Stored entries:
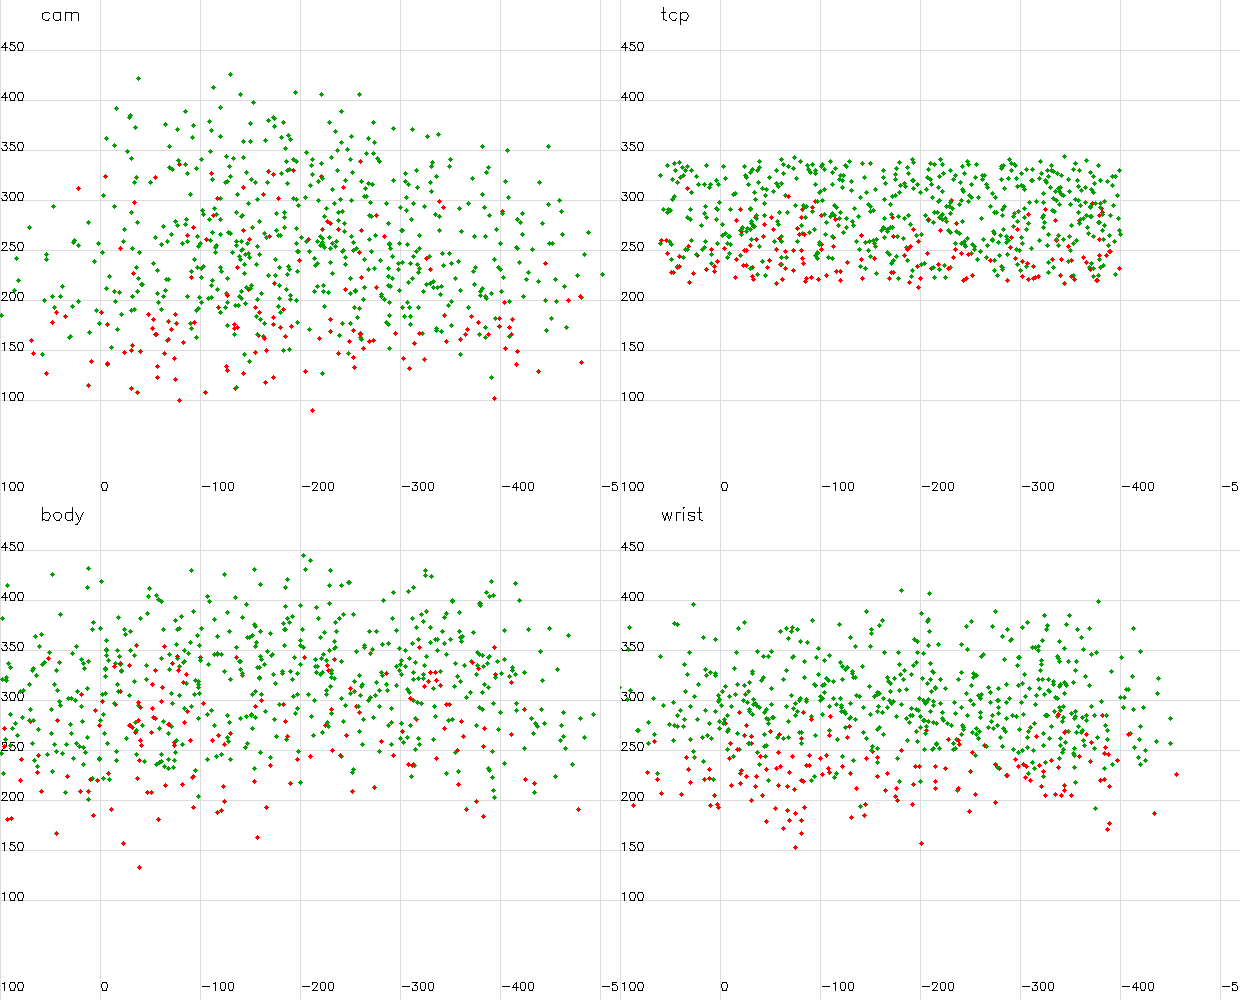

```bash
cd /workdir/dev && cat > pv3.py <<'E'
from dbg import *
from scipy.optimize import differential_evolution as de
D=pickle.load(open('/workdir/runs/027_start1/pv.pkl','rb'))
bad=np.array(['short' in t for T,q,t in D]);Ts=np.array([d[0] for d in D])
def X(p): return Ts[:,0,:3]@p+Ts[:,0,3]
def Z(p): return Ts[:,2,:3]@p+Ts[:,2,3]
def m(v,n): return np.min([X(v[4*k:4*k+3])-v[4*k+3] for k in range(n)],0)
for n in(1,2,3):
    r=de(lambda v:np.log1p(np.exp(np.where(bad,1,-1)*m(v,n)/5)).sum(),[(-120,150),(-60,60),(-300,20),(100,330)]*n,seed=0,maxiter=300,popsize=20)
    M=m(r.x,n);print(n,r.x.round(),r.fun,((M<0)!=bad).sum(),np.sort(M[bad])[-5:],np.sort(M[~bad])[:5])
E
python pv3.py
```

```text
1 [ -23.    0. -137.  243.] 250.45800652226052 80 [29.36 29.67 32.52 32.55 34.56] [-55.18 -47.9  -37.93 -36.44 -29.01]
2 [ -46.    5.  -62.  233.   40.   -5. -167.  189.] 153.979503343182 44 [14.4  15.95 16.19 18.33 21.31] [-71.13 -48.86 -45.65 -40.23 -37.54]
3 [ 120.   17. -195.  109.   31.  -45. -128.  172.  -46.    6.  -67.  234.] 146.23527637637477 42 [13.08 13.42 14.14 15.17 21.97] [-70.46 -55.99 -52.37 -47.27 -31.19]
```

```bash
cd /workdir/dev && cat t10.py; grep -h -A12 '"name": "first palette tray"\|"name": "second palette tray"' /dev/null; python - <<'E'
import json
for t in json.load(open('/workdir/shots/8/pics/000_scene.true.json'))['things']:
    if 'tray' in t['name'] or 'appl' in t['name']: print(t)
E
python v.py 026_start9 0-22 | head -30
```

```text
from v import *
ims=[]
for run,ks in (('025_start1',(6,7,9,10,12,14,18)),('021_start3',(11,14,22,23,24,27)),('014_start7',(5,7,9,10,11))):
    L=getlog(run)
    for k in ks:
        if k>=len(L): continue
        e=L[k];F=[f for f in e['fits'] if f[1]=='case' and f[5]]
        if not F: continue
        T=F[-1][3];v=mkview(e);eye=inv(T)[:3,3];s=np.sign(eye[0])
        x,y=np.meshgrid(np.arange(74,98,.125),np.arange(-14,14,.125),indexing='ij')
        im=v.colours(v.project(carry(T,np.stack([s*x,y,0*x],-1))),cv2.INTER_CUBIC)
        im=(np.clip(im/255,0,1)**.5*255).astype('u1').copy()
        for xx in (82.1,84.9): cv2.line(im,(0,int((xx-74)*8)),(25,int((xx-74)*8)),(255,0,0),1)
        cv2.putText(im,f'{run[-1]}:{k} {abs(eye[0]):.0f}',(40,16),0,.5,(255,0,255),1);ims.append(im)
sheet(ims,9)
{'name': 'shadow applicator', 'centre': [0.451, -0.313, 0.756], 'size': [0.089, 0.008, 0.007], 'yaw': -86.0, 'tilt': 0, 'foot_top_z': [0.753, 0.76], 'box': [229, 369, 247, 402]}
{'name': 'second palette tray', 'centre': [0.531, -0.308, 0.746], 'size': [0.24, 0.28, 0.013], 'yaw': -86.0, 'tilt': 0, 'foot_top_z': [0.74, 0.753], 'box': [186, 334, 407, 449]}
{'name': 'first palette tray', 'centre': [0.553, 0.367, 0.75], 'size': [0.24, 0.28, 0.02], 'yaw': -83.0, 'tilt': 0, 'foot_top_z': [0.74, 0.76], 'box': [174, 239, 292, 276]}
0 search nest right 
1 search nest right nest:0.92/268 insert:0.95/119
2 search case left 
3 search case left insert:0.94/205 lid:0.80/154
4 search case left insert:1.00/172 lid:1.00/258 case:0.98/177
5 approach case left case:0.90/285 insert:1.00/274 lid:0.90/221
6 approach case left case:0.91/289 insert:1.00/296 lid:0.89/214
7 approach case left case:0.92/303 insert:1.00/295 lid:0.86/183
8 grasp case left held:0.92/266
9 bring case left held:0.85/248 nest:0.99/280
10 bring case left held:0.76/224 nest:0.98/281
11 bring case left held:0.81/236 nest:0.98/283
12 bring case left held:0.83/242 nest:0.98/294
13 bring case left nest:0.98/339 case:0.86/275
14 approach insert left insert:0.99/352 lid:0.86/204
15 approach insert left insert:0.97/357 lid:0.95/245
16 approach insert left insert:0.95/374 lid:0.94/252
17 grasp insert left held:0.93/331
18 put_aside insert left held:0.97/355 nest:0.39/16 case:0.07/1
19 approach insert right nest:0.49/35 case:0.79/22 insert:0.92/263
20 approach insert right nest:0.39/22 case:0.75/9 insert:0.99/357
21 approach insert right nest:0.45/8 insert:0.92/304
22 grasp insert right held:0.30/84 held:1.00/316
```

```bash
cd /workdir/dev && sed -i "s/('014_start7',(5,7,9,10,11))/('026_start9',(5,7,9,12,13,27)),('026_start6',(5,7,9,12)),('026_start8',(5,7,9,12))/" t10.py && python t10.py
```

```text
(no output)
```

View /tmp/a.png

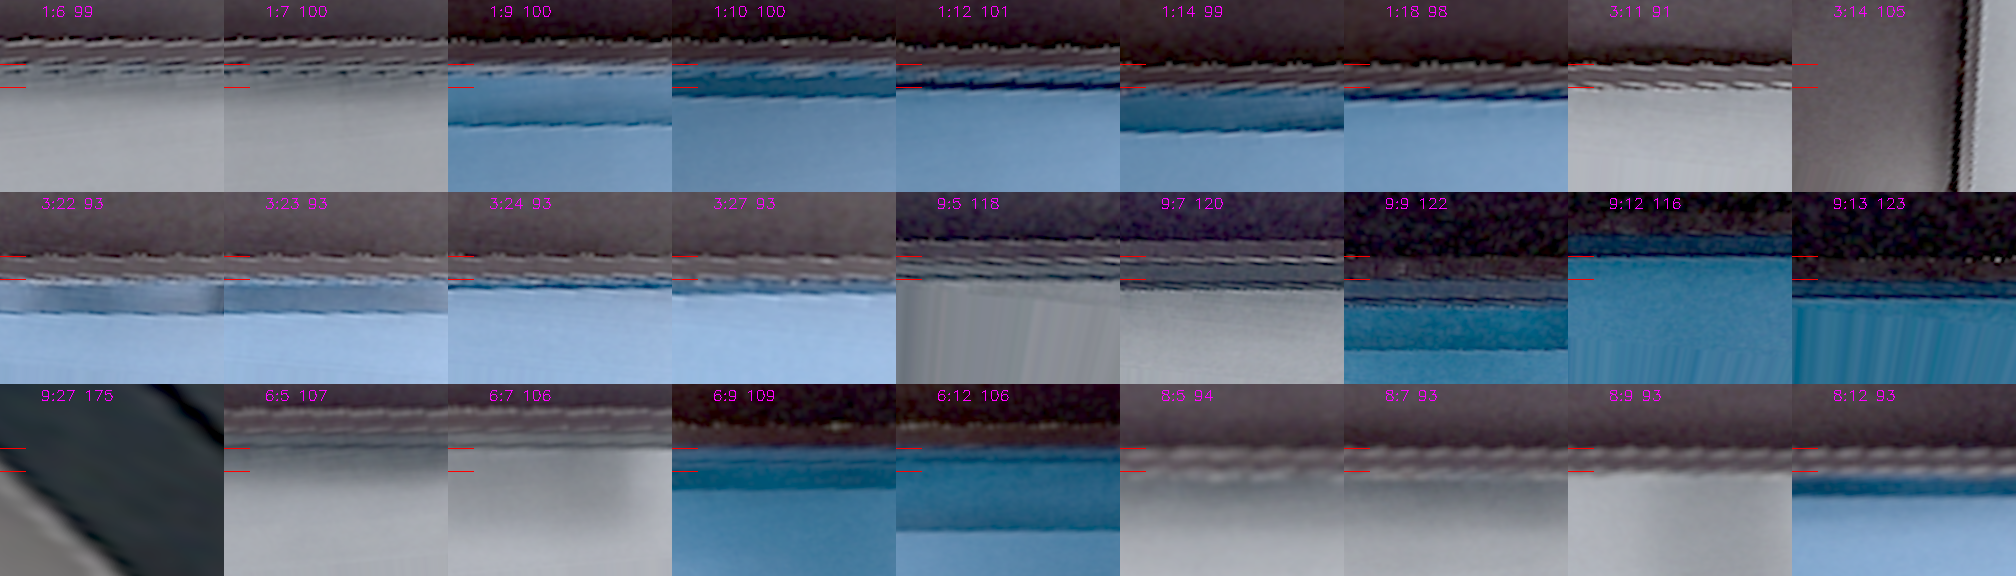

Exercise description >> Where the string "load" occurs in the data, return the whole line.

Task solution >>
D=pickle.load(open('/workdir/runs/027_start1/pv.pkl','rb'))
for t in json.load(open('/workdir/shots/8/pics/000_scene.true.json'))['things']:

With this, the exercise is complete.